The model takes a little bit of time to run, so here are the results from the above sim and model run
sim model output.txt (13.2 KB)

Notice I have specified the regularized horseshoe prior for the ‘population-level’ effects, and a cauchy prior for the varying effects. What I would like to do is to model the sparsity in the population-level effects and allow the genes to effect the outcome differently for different drugs (but share information; partial pooling), but at the same time, I also want a similar sparse prior on the varying effects.

I am trying to wrap my mind around what it means to impose the hs prior on the population-level effects but then have all those varying slopes in the model… do the varying slopes sort of ‘water down’ the effect of the hs prior? In other words, I use this hs prior with the goal of pulling noise toward zero, but then I have a varying slope, so is it possible that the varying slope simply allows the noise to exist in the model even though the hs prior has done it’s job on the population-level effects?
Is my cauchy prior a good choice?

Based on this plot, it appears the hs prior has done it’s job for the population-level effects.

Also, using coef(m1) in brms, I can view the slopes for each gene for each drug, and it appears that the combination of the hs prior and cauchy prior works as intended.
coef m1.txt (10.3 KB)

I would appreciate thoughts on this! It would be great if someone could confirm that using a hs prior in a multilevel model such as described above isn’t a poor idea. Thanks!

1 Like

@avehtari

They can.

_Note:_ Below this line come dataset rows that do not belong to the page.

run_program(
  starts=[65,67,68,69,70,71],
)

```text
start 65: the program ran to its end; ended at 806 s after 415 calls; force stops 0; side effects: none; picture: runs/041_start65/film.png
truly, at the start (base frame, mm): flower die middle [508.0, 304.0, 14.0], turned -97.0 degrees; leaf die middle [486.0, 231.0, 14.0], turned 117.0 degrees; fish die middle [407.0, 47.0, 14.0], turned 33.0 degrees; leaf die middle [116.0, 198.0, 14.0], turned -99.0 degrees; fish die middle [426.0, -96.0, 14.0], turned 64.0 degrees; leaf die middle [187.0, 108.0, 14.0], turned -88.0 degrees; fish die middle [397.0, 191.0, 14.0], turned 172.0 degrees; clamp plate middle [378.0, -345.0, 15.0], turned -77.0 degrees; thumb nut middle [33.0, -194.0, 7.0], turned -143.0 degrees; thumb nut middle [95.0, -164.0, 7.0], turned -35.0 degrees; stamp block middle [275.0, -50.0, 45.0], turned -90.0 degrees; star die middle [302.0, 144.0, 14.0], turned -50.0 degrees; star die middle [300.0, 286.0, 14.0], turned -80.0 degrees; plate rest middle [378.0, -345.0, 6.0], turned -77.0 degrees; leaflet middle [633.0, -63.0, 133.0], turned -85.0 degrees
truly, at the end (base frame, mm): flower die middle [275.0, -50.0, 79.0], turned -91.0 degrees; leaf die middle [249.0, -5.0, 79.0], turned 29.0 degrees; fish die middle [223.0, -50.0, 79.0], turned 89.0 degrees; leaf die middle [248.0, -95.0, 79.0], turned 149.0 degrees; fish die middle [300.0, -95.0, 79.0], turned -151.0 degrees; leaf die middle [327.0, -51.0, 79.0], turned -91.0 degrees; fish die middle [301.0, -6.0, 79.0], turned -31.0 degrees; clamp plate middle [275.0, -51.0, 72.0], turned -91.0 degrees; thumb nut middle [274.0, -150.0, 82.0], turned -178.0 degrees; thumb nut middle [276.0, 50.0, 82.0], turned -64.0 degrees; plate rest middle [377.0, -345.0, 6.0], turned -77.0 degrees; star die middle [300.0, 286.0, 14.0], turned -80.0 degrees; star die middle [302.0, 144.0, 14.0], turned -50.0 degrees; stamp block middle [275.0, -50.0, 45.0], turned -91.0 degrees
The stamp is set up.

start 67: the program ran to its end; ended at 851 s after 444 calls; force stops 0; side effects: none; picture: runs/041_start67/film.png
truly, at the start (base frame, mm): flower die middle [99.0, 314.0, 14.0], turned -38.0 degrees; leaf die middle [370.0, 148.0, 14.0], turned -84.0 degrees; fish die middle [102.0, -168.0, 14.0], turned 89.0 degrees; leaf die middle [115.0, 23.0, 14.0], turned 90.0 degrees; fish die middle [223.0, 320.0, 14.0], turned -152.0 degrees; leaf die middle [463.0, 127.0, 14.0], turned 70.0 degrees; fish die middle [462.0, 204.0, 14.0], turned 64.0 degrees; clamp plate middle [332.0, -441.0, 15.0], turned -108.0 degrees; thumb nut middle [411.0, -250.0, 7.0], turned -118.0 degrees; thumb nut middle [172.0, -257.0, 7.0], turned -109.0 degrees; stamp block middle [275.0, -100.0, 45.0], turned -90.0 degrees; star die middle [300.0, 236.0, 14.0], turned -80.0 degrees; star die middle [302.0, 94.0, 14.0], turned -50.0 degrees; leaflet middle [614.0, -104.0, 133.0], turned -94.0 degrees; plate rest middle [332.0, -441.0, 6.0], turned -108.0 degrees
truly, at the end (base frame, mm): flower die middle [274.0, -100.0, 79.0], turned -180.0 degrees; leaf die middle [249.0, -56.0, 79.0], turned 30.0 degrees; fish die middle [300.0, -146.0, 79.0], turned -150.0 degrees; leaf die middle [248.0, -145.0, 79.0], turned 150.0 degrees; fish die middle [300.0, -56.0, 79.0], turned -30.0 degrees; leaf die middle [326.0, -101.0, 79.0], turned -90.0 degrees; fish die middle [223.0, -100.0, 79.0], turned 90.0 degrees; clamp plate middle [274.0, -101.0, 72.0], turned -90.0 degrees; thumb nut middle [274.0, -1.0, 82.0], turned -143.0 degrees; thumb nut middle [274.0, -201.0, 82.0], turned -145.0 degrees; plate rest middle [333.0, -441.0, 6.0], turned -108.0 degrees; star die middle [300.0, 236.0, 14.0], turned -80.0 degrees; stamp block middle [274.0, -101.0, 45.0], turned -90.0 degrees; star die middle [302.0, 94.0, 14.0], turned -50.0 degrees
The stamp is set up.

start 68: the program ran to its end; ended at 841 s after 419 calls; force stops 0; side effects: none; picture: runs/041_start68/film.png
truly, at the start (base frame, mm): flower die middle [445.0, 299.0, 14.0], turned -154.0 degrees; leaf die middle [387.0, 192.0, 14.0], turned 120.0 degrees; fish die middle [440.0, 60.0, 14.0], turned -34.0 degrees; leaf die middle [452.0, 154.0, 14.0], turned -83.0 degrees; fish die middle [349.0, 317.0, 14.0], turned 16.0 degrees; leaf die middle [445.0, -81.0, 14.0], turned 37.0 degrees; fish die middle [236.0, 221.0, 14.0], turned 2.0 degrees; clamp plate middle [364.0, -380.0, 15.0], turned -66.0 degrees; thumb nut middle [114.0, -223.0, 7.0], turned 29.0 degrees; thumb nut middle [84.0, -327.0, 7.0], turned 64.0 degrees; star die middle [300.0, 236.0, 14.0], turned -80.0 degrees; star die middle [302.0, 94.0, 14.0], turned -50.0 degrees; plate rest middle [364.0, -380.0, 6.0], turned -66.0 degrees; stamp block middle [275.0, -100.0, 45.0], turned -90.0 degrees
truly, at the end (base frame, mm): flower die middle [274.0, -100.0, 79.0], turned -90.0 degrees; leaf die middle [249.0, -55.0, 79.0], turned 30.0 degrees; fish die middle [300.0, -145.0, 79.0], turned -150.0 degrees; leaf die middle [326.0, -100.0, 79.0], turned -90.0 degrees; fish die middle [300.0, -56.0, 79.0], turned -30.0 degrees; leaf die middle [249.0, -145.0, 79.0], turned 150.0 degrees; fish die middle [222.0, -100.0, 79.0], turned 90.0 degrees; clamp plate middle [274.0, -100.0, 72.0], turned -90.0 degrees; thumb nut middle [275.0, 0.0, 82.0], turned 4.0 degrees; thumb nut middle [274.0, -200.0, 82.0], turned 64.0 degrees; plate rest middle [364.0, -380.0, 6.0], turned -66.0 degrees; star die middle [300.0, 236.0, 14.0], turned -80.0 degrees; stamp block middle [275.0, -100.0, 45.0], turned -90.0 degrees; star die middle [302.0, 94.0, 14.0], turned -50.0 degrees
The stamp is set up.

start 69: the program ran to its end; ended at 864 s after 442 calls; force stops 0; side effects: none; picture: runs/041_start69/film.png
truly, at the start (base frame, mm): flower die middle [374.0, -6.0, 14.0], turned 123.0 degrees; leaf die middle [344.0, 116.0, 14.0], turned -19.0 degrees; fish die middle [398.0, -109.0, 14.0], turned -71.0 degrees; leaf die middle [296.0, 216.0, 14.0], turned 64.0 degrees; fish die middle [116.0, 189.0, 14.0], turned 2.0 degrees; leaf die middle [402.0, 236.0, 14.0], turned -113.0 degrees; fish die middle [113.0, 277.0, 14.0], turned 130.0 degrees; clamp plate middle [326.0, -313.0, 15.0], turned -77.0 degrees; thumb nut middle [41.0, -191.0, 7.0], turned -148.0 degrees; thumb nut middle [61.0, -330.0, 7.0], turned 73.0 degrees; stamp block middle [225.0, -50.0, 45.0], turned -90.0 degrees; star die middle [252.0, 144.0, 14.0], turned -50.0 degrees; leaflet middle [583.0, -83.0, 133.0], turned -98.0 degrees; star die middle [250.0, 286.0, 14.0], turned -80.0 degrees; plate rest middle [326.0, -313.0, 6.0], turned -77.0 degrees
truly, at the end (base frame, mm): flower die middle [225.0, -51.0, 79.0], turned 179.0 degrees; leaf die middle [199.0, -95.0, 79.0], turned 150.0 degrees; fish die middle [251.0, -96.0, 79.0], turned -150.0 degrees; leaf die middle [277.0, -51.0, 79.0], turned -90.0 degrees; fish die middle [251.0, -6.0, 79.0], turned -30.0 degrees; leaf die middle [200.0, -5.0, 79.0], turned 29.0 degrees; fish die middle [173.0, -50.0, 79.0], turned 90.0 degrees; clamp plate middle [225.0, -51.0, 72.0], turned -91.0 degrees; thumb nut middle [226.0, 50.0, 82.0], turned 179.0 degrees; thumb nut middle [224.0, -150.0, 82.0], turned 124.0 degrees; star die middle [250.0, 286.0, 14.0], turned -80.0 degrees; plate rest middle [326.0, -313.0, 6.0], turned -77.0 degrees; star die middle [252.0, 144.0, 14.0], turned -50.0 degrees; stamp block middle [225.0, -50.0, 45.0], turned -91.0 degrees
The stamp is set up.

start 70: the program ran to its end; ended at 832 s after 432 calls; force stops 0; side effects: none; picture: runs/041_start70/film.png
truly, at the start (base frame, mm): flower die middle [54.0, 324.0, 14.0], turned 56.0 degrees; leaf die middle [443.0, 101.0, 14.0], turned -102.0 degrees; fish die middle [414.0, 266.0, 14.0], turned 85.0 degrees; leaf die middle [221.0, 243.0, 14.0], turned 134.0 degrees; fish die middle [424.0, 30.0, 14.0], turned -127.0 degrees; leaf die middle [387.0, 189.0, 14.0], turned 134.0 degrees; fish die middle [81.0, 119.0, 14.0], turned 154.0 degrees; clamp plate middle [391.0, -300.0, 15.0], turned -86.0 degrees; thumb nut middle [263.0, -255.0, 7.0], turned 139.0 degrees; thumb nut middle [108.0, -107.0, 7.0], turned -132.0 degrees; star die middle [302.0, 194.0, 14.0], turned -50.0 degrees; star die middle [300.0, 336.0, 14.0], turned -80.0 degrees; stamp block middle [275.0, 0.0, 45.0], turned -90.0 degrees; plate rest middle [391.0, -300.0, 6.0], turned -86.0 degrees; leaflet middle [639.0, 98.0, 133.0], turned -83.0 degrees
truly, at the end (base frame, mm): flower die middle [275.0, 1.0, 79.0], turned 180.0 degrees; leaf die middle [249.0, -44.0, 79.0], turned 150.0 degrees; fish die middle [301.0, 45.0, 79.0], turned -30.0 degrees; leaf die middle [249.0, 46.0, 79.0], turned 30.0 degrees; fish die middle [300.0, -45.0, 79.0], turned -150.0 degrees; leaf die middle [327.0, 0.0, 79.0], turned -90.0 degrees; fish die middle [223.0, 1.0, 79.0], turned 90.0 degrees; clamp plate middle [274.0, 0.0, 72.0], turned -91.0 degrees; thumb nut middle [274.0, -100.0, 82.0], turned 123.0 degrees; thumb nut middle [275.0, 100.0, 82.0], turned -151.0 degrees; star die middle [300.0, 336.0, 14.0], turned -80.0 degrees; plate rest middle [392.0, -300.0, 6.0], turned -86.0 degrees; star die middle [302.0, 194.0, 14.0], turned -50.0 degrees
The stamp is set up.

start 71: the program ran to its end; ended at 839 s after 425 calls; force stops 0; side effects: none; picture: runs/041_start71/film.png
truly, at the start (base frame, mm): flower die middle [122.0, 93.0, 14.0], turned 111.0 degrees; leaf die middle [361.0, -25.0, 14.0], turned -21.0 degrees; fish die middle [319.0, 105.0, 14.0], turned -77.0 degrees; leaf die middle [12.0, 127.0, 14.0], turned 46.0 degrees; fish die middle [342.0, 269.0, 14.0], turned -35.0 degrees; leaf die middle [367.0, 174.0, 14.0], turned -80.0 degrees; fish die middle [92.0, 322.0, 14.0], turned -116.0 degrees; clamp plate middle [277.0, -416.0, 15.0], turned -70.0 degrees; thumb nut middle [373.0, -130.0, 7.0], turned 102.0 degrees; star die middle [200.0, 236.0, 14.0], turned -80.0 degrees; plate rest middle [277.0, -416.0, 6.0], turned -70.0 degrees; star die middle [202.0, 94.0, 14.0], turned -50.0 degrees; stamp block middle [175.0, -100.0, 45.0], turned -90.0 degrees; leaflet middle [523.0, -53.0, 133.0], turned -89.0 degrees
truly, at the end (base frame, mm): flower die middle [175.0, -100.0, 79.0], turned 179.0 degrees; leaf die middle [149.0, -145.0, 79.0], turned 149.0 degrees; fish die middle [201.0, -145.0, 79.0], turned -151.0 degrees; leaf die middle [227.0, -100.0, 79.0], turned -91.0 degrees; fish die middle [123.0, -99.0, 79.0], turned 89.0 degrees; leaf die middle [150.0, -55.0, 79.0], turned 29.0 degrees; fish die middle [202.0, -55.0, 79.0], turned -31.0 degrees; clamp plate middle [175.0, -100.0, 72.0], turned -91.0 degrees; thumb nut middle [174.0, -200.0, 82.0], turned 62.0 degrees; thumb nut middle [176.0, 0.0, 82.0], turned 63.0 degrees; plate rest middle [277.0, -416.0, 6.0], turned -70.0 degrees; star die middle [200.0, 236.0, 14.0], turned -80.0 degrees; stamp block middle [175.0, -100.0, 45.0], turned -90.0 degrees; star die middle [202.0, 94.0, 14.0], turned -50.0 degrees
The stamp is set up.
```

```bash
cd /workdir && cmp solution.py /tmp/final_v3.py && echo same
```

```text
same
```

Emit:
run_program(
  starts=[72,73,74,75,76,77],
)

It would be good if you can assume that the variation around the population level slope is smallish, or otherwise you will can explain either with population level slope or with the group level slopes and thsu have multimodality.

Probably too thick tailed, unless you have informative data.

Then it seems you have informative data.

There are many papers presenting also methods with inferring similarity between genes and drugs. You have total of N_genes x N_drugs slopes. If you think that as a matrix, then you have 0-median horseshoe prior on row mean, and row-median Cauchy prior on columns. You could also assume there is more structure, so that there would the matrix would have a sparse block structure. Unfortunately I couldn’t remember the names of such papers, and my quick googling didn’t find those, but I let you know if I remember.

It can work, and it seems it works for you because you have informative data. With less informative data, this could be too weak and more structure would be needed.

It also looks like there are collinear predictors, as some of the marginals are quite wide. Those predictors can be highly predictive, even if the marginals would be overlapping zero, see e.g. casestudy Bayesian Logistic Regression with rstanarm

Thanks for the helpful responses!!

This was my concern… yes, it would seem that for this to work the assumption is that the sd for group level slopes is low. I think in some of my real data I can see multi-modality in the plots of the posteriors for some coefficients of population-level slopes, and I think this may be for the genes where the sd for the varying slopes for that drug is large. I may group drugs differently and run separate models. The main reason to use the partial pooling approach is that for some genes, the presence is very low (like maybe only seen present twice out of 85 observations), and the use of partial pooling across many drugs effectively gives us more data for those genes with very low presence than we would have running a separate model on each drug.

Yes, I realized that. I switched to student-t.

I am not sure what a matrix with a sparse block structure would look like from the model specification perspective… I will try to see if I can find those papers. Thanks.

That plot was just from the little data sim that I wrote for this forum question. I’m actually only interested purely in prediction, so I thought I would leave all genes in the model rather than using something like projection predictive variable selection to find the best sub-model.